Capacity for diagnostic testing is one of the key issues facing policymakers in the current pandemic.

A team at the Department of Sociology, University of Cambridge, led by Dr Stuart Hogarth, has recently been awarded two grants to examine issues of testing for COVID-19.

Dr Hogarth will run a rapid survey of diagnostic manufacturers within the University of Cambridge funded project “CamCovDx – mapping the COVID-19 diagnostics industry and analysing regulatory responses to the current crisis”. CamCovDx aims at providing policymakers with comprehensive and up-to-date information about industrial capacity for the production of COVID-19 diagnostics, and at surveying and evaluating the emerging regulatory responses to the current crisis across the globe.
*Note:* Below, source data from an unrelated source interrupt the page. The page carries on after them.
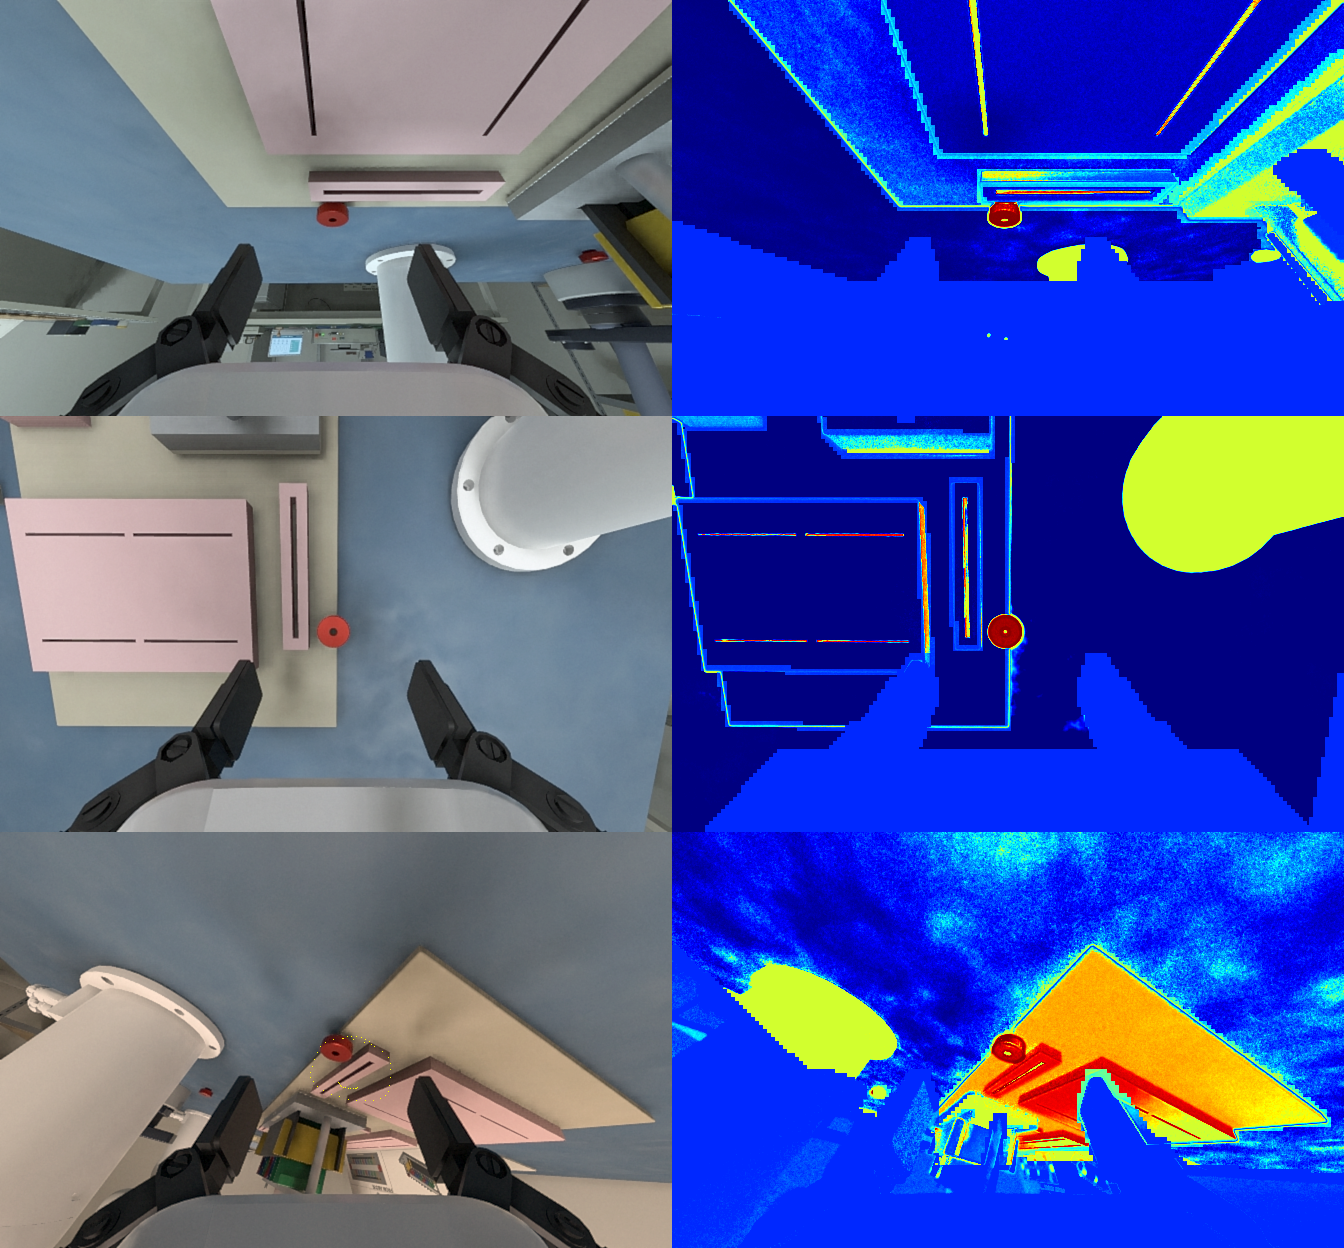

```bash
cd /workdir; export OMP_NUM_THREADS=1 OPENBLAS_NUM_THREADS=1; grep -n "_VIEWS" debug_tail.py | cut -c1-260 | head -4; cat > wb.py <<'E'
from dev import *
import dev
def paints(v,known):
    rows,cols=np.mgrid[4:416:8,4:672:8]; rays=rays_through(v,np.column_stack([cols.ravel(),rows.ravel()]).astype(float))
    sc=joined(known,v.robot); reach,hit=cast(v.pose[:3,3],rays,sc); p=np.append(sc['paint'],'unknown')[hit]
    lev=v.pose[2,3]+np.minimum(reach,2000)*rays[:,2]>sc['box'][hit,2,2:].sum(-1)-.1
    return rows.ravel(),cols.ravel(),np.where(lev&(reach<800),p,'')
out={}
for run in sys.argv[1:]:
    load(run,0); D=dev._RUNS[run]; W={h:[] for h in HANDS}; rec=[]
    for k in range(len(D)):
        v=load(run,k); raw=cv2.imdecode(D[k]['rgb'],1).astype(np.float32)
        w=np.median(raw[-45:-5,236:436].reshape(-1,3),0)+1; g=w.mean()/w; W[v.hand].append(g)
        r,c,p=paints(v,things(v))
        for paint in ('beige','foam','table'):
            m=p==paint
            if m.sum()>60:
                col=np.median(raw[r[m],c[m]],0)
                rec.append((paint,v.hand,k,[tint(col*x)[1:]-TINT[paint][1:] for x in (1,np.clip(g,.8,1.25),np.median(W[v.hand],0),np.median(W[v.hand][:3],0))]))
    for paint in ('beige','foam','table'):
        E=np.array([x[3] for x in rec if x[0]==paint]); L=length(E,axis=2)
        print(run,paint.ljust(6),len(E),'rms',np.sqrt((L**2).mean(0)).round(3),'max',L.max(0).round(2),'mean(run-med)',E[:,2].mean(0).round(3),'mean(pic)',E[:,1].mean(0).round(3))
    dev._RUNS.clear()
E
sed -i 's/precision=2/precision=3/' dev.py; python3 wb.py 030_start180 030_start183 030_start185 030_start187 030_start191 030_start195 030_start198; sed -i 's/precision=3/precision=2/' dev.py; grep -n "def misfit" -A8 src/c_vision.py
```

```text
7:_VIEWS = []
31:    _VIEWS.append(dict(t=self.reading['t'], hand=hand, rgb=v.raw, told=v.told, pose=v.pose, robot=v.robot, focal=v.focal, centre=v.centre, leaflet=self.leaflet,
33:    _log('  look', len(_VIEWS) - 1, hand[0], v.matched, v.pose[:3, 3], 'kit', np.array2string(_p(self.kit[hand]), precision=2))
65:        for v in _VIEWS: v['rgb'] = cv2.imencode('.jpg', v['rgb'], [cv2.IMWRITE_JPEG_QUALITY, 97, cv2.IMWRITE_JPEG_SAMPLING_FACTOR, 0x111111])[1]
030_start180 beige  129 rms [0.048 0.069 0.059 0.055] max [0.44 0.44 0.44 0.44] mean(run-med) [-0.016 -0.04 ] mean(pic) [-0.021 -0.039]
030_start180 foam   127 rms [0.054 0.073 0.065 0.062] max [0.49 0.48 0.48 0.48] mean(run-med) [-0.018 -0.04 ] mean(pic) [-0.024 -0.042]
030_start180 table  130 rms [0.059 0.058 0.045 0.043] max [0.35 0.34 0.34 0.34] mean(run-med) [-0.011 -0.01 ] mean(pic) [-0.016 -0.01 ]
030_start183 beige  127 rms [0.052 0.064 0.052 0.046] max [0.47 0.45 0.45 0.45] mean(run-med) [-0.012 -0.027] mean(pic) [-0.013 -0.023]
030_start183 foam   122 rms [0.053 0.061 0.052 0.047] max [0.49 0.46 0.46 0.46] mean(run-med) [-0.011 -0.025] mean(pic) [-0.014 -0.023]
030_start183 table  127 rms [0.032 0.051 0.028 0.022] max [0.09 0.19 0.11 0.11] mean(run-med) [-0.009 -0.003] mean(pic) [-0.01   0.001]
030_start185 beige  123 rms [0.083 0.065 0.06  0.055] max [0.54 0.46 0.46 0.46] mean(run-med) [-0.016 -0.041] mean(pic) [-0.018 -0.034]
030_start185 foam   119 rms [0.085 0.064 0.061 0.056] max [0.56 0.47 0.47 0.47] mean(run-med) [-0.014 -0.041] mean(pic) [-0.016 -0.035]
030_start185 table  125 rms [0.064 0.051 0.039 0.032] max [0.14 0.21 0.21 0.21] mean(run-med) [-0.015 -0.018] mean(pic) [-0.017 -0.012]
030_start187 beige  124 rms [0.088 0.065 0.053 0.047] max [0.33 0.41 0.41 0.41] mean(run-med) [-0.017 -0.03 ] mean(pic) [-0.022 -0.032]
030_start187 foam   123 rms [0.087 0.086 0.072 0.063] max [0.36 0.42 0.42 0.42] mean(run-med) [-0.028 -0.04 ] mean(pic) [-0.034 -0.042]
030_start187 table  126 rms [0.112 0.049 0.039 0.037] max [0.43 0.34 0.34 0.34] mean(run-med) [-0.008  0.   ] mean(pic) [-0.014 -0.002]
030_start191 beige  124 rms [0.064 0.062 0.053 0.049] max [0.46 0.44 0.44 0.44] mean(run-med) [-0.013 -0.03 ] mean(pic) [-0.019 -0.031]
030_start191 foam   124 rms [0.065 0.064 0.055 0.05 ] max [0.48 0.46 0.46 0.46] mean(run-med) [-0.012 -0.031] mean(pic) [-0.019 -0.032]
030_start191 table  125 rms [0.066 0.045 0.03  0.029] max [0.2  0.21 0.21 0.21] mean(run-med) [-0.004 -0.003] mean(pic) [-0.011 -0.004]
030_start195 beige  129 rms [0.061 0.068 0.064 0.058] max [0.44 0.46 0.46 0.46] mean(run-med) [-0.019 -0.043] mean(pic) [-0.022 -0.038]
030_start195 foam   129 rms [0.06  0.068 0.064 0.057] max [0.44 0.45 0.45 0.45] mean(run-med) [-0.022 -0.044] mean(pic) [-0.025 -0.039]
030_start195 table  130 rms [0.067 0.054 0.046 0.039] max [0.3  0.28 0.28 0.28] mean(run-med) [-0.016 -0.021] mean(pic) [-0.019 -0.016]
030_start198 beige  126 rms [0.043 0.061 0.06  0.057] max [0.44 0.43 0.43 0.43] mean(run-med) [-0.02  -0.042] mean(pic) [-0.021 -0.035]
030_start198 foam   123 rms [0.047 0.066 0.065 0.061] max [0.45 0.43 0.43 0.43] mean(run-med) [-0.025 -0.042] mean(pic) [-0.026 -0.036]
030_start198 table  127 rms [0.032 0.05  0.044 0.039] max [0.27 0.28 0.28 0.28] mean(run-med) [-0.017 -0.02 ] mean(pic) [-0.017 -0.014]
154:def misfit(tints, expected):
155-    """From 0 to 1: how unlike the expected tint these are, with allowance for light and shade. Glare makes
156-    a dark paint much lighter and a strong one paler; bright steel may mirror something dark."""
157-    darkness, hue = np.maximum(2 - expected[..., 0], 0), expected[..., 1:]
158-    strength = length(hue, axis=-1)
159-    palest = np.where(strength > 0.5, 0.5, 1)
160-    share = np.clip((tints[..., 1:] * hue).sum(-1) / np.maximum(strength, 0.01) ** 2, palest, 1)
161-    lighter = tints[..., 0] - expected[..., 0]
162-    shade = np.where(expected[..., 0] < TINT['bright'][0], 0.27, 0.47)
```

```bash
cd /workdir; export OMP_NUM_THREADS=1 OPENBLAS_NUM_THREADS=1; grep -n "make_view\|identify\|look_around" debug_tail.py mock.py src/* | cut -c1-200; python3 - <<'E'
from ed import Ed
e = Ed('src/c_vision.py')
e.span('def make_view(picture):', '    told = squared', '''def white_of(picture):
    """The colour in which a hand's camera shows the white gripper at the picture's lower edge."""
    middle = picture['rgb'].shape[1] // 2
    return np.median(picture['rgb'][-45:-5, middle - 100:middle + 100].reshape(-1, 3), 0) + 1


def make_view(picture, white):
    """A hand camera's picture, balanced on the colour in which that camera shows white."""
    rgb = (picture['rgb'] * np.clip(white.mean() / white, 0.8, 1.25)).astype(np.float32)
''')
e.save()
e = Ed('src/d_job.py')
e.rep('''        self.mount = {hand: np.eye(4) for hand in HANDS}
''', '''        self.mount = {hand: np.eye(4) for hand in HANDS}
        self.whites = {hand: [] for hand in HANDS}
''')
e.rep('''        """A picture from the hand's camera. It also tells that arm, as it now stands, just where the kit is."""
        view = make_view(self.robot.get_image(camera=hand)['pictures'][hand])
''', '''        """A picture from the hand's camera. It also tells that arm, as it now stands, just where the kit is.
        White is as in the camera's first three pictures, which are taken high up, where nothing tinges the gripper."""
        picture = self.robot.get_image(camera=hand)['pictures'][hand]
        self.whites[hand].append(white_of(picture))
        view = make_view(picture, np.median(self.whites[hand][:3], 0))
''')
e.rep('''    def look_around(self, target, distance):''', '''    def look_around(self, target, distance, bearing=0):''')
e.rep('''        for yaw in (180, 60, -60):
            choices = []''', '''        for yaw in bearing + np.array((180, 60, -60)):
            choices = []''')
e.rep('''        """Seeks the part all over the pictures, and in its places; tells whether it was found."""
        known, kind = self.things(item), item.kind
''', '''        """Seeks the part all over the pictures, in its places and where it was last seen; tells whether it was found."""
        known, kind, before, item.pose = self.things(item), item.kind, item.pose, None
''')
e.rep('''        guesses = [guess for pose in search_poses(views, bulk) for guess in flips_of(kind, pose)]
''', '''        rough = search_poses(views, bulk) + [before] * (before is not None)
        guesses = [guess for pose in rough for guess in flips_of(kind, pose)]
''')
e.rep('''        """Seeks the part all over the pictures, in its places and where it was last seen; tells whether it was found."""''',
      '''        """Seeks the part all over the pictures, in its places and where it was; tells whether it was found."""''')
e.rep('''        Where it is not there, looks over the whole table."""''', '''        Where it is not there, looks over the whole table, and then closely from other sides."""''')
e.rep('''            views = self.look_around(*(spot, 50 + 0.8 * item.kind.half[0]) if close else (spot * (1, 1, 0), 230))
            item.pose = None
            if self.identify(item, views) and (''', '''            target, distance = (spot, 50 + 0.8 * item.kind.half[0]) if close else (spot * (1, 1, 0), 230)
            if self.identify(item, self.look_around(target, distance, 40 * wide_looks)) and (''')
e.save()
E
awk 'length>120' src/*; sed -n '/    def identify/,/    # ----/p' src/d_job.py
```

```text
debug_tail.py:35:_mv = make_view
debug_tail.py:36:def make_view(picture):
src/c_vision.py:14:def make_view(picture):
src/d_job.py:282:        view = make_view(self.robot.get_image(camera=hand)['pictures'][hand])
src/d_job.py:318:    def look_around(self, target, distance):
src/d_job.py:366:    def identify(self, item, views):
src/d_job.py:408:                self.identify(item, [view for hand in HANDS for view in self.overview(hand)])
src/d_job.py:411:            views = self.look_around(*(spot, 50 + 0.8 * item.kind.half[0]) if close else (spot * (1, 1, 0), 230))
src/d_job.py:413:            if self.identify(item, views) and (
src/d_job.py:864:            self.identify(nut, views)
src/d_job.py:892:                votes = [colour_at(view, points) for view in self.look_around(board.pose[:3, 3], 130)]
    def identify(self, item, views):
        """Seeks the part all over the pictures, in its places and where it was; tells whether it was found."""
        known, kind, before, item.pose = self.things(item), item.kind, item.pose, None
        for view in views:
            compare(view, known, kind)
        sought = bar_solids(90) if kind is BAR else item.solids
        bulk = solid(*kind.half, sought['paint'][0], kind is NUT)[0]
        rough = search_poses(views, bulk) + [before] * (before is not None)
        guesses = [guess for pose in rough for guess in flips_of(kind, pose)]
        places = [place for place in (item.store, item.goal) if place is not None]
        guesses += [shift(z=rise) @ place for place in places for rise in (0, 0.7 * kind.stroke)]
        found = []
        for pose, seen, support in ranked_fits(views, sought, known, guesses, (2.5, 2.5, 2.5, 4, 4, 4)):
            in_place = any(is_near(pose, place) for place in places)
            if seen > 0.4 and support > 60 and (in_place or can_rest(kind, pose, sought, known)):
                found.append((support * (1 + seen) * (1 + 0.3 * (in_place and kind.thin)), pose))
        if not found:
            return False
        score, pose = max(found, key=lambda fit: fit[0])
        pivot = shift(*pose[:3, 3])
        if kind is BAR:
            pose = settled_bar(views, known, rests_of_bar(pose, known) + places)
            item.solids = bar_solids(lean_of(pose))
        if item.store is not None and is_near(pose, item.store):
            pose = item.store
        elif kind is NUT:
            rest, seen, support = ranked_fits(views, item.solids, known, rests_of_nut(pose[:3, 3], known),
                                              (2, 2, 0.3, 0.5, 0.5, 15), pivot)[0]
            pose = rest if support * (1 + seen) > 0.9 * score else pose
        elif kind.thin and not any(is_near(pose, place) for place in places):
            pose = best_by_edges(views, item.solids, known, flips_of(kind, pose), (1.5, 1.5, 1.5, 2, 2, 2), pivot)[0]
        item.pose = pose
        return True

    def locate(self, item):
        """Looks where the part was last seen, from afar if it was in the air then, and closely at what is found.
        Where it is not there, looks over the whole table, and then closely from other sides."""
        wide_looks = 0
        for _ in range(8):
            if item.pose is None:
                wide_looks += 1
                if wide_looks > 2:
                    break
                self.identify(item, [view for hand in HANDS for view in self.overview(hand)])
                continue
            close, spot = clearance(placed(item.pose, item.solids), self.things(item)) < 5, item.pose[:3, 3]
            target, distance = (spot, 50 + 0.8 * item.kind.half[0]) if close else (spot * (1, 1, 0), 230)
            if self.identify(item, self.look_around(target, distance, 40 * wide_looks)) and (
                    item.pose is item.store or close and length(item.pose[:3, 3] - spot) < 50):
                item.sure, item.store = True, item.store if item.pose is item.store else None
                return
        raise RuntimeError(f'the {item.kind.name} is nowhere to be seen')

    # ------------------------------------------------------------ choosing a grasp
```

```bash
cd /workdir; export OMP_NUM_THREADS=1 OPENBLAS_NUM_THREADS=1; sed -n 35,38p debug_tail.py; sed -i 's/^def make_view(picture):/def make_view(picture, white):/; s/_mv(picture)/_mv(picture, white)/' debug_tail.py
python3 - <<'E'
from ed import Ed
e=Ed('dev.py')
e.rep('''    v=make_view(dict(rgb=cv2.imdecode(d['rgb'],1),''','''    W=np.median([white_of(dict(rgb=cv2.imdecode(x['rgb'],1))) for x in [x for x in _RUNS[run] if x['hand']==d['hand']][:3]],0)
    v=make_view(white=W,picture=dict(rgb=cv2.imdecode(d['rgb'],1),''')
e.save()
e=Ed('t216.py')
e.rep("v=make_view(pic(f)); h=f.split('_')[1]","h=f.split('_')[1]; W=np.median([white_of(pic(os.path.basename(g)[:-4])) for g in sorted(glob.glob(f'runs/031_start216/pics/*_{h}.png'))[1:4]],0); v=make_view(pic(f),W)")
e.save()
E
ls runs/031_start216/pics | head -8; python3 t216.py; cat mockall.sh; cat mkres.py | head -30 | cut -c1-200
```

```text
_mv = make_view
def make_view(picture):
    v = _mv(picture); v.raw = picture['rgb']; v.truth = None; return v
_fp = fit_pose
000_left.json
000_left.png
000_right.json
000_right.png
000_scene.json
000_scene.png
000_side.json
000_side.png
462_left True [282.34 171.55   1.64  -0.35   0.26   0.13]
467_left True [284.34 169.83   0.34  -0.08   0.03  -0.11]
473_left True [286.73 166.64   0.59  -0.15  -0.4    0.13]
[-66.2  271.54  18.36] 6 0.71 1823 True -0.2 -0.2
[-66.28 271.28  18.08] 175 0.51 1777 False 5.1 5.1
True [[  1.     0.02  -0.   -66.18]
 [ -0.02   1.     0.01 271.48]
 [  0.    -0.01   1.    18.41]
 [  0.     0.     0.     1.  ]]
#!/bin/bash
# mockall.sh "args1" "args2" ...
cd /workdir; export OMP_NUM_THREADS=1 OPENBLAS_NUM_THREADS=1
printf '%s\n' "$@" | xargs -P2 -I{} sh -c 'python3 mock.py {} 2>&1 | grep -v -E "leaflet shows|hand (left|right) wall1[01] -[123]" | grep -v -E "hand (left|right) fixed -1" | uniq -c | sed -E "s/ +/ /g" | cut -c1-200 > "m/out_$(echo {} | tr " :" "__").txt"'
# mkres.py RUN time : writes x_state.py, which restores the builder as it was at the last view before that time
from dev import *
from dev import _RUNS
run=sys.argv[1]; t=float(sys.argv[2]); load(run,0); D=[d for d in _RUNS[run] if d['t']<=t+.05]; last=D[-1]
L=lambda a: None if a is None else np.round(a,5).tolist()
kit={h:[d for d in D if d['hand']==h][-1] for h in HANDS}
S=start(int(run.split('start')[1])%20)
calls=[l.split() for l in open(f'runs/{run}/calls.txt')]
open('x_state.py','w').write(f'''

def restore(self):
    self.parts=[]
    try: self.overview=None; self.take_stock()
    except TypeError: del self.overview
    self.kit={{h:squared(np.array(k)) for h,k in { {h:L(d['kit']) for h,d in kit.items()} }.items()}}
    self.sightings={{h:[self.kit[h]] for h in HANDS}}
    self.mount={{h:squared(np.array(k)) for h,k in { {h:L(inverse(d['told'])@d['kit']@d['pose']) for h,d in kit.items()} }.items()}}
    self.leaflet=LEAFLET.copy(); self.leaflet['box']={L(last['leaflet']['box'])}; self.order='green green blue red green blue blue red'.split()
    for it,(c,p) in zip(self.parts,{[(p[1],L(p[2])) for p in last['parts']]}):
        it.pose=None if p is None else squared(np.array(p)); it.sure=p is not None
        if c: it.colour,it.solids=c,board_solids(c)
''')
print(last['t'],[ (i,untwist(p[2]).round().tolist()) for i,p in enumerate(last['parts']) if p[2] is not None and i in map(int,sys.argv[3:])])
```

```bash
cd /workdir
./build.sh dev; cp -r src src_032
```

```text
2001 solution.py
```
In addition, as co-investigators on the UKRI-funded project “Covid-19 international comparative research and rapid knowledge exchange hub on diagnostic testing systems”, led by Prof Michael Hopkins (University of Sussex), Dr Hogarth and Dr Olga Löblová will study the role of transnational actors including WHO, EU, large diagnostics companies, and charities in developing testing strategies during the COVID-19 pandemic. National responses to COVID-19 develop within systems of multi-level governance in which transnational actors such as the WHO play a critical role. How nation-states interact with transnational actors may be an important factor in determining national policy and impact on the scale of the global crisis.

Principal Investigator

Dr Stuart Hogarth

Postdoctoral Researchers

Dr Olga Löblová

Research Theme

Science and Technology

Funding

University of Cambridge COVID-19 Rapid Response Grants (CamCovDx)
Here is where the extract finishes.